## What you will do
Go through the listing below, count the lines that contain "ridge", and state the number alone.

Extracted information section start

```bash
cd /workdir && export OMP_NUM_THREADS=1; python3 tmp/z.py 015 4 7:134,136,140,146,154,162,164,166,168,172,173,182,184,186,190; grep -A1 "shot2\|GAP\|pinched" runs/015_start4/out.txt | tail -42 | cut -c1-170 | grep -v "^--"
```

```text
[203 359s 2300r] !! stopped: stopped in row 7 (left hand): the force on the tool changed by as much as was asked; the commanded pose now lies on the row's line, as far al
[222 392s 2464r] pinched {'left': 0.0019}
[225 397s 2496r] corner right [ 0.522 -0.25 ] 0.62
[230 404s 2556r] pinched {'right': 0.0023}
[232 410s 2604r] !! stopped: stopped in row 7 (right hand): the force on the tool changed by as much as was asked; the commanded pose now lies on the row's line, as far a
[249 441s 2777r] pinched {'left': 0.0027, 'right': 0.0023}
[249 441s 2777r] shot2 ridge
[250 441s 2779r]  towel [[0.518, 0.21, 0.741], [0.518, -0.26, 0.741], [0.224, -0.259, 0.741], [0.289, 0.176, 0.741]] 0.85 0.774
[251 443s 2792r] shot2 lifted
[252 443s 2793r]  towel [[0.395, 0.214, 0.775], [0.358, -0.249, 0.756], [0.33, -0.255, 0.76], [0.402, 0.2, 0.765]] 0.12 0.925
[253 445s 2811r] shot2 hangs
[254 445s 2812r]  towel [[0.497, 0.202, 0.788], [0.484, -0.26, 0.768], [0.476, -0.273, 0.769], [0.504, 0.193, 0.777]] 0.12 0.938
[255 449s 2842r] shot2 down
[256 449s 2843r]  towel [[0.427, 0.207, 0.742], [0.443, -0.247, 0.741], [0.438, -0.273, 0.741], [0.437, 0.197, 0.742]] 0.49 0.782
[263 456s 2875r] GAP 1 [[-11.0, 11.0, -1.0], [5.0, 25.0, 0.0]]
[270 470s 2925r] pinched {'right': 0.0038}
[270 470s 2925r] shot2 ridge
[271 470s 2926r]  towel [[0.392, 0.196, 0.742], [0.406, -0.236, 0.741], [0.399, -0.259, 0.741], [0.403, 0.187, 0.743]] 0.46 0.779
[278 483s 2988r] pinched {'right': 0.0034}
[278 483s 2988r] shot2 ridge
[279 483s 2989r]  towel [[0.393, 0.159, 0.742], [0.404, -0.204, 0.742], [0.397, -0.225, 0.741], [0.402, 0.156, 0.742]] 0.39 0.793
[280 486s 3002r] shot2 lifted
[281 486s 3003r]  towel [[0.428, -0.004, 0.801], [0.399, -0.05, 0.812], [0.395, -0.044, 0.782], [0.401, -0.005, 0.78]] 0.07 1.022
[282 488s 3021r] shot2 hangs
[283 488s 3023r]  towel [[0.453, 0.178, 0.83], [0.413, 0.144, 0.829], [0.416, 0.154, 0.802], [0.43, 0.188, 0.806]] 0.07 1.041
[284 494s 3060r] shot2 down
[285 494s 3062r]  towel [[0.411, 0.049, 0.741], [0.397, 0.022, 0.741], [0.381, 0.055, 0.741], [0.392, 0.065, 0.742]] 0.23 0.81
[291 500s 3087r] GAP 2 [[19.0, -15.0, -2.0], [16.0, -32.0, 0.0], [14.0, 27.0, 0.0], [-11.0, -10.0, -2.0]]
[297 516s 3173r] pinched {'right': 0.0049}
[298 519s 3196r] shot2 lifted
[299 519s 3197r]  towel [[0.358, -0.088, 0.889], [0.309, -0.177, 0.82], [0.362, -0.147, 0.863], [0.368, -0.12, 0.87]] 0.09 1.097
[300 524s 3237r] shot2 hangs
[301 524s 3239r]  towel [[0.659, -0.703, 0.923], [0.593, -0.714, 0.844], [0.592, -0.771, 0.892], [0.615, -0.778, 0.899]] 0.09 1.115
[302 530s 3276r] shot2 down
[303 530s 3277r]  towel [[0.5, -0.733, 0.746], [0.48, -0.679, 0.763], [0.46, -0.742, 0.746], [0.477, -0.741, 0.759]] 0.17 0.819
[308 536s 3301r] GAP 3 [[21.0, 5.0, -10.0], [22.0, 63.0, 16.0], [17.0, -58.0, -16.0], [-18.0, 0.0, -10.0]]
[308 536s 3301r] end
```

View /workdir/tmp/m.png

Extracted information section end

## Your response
3